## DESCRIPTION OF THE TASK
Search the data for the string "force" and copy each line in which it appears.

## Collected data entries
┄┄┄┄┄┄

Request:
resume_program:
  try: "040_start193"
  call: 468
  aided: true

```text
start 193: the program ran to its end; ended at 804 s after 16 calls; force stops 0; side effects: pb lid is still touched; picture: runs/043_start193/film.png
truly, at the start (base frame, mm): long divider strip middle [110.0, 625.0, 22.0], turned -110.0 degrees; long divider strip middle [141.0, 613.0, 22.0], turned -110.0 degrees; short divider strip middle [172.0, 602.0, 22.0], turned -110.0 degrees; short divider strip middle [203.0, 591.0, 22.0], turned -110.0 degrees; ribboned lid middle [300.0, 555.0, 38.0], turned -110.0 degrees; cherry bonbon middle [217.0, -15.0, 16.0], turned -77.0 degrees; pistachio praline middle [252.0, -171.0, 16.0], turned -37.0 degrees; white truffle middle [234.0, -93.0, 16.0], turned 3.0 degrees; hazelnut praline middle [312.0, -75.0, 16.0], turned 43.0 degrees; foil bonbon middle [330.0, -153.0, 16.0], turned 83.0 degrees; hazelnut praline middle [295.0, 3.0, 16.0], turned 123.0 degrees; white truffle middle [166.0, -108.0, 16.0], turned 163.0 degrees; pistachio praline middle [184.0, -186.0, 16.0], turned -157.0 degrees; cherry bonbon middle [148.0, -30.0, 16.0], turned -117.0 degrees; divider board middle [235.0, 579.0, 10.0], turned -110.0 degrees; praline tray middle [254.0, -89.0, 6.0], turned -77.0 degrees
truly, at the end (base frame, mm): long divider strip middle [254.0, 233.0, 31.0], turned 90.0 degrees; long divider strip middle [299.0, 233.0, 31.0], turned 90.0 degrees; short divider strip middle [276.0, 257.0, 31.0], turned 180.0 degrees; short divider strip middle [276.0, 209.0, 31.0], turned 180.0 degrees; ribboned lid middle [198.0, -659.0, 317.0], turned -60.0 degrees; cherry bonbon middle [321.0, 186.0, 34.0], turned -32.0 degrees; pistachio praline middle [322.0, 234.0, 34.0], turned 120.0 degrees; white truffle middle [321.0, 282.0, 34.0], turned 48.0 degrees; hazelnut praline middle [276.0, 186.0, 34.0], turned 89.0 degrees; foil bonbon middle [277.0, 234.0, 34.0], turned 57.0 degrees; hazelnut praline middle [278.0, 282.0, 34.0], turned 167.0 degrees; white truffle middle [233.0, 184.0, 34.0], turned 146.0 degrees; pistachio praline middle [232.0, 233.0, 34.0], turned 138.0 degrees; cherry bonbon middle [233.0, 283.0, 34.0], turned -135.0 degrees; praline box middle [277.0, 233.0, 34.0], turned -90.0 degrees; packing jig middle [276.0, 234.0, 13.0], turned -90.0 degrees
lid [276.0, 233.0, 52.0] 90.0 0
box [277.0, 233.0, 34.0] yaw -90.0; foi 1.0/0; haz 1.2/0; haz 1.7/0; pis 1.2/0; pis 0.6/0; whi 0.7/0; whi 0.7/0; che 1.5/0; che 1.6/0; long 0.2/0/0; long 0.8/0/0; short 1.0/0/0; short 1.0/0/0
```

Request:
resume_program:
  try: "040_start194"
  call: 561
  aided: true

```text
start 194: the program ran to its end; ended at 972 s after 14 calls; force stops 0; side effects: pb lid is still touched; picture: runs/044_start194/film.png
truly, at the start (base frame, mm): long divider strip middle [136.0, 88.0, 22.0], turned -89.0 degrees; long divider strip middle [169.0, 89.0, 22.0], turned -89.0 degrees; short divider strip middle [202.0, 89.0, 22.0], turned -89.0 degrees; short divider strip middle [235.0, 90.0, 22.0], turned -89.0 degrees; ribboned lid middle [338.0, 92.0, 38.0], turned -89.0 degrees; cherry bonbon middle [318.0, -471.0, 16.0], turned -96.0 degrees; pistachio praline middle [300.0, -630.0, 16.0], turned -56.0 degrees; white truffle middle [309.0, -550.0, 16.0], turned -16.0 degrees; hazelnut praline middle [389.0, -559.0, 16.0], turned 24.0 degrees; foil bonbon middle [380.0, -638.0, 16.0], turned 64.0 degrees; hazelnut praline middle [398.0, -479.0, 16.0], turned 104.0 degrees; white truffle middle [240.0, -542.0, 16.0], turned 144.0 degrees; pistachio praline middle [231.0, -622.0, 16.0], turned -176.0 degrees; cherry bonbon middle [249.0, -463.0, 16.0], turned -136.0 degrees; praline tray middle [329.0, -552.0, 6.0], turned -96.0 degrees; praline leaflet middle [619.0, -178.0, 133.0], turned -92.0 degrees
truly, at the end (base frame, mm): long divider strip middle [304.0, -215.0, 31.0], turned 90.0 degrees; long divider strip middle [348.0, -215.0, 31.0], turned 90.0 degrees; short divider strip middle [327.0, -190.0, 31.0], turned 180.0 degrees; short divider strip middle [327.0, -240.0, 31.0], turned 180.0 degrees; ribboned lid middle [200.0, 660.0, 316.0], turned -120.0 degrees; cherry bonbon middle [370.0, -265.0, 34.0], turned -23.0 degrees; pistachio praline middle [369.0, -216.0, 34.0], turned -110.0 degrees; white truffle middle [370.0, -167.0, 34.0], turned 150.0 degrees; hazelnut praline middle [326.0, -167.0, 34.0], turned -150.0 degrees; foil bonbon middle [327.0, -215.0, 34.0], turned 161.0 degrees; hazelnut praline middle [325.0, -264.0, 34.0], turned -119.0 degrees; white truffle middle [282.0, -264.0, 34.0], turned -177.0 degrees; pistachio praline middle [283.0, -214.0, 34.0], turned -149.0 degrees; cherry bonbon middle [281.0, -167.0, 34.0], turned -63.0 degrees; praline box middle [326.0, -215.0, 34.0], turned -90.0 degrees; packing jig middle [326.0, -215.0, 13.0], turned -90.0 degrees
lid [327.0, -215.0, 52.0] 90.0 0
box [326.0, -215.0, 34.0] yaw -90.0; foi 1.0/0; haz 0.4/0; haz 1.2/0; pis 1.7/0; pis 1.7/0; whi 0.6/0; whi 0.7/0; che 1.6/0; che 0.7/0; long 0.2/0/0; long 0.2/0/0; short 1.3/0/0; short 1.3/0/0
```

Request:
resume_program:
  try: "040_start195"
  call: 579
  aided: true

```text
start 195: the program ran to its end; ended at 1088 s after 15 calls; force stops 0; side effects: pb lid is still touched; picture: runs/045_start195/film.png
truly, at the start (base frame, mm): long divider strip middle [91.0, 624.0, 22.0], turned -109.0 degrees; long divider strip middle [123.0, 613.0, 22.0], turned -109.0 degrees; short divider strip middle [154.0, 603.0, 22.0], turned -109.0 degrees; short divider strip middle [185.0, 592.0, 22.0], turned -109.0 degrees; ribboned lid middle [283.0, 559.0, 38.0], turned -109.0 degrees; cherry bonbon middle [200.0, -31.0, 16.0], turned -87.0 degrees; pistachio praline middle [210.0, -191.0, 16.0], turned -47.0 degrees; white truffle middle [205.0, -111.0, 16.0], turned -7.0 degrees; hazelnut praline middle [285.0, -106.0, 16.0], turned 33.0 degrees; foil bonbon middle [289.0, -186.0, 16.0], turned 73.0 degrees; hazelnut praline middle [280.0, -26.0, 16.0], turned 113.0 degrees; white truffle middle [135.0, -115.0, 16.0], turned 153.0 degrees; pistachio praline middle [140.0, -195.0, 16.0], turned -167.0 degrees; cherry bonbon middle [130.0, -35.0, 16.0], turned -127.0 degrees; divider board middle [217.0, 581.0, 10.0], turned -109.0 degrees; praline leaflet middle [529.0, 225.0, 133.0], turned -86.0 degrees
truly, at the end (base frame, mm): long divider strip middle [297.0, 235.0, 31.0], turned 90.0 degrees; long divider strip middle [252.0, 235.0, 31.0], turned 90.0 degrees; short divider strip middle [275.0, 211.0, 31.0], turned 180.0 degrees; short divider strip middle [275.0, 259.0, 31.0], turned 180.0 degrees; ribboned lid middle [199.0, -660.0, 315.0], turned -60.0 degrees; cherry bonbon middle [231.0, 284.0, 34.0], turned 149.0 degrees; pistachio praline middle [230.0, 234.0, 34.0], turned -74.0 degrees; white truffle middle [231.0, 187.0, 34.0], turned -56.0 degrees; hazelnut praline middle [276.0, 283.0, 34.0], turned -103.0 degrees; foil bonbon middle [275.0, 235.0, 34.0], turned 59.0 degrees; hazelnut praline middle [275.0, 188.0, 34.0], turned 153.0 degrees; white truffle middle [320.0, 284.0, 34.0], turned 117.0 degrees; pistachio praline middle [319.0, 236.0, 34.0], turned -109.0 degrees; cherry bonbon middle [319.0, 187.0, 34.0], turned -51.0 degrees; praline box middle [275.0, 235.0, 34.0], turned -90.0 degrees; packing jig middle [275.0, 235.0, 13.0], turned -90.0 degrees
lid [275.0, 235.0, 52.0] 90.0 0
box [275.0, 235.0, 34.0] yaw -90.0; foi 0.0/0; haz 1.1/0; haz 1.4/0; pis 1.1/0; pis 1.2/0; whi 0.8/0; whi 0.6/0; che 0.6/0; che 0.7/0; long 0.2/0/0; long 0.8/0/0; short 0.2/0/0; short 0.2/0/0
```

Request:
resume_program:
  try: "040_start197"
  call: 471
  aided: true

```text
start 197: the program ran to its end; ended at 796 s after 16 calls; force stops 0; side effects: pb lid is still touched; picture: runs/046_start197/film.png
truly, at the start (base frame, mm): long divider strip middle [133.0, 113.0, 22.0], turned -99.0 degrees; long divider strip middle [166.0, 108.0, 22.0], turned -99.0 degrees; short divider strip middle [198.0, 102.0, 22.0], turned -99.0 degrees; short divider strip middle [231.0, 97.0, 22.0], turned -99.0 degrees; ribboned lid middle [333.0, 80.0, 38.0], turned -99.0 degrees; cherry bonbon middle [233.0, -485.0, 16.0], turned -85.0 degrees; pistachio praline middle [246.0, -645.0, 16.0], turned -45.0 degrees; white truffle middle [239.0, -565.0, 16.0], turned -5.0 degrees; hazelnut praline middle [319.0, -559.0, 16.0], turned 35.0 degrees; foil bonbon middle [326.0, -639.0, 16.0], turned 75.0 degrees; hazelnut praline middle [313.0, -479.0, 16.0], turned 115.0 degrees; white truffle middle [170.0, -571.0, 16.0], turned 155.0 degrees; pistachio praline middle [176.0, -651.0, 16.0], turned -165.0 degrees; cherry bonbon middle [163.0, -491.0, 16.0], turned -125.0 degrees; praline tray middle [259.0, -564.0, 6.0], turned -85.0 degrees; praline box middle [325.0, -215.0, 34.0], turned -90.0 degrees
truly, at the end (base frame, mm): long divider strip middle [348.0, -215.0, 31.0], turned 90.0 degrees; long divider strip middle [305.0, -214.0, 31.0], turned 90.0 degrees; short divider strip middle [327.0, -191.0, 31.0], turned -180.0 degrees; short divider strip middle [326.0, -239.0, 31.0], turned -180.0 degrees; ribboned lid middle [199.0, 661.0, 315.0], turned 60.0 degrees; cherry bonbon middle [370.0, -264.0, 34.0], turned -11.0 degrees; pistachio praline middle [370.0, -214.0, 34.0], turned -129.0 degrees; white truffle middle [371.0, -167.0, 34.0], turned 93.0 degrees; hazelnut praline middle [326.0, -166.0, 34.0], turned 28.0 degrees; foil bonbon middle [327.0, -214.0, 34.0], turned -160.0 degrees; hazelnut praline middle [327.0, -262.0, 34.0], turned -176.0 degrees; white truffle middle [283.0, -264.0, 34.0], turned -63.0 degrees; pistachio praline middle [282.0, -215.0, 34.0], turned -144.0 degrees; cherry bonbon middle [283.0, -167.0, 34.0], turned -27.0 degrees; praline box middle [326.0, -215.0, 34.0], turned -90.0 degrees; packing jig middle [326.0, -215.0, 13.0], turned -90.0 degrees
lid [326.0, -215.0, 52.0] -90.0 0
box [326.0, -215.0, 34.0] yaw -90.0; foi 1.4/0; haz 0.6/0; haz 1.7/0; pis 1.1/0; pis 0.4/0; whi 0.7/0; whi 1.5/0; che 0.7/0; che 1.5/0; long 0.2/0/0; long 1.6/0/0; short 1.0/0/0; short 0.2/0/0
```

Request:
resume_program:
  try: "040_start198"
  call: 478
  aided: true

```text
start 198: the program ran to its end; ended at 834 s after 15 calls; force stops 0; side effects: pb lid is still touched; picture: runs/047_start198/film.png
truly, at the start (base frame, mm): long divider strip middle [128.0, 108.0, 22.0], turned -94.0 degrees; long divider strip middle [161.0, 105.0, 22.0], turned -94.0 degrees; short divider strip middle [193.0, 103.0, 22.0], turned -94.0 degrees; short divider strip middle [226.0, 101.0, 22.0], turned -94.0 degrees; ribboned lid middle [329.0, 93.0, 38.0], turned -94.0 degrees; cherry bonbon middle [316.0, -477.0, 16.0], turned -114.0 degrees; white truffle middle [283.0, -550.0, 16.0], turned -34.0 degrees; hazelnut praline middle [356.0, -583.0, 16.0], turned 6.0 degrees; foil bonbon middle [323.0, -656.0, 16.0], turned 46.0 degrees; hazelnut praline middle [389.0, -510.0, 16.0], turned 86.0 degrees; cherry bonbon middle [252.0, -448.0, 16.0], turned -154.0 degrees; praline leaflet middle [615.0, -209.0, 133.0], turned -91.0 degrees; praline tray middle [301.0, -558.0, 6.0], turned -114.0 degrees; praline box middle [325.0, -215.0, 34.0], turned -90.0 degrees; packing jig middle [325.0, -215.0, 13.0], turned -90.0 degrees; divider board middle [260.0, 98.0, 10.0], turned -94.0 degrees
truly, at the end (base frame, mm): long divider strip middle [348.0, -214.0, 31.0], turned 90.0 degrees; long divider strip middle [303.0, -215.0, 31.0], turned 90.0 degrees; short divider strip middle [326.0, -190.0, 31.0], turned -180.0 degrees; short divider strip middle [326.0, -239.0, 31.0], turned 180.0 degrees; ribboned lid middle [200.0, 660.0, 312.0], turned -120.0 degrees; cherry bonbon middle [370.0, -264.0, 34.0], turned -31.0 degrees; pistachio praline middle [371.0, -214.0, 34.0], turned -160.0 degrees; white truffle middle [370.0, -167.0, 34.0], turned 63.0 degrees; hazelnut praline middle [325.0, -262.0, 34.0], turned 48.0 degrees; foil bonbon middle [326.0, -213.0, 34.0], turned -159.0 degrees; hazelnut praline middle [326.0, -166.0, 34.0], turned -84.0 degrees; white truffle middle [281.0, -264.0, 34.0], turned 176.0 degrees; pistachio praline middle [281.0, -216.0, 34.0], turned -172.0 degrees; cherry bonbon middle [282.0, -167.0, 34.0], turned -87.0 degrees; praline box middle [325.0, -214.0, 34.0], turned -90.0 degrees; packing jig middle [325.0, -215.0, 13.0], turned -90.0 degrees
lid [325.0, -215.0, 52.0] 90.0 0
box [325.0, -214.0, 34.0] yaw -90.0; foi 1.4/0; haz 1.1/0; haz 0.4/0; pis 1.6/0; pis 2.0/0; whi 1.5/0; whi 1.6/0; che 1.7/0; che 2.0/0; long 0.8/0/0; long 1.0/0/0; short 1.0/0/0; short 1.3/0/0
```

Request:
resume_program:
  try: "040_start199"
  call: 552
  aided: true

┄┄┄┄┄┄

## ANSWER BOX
start 193: the program ran to its end; ended at 804 s after 16 calls; force stops 0; side effects: pb lid is still touched; picture: runs/043_start193/film.png
start 194: the program ran to its end; ended at 972 s after 14 calls; force stops 0; side effects: pb lid is still touched; picture: runs/044_start194/film.png
start 195: the program ran to its end; ended at 1088 s after 15 calls; force stops 0; side effects: pb lid is still touched; picture: runs/045_start195/film.png
start 197: the program ran to its end; ended at 796 s after 16 calls; force stops 0; side effects: pb lid is still touched; picture: runs/046_start197/film.png
start 198: the program ran to its end; ended at 834 s after 15 calls; force stops 0; side effects: pb lid is still touched; picture: runs/047_start198/film.png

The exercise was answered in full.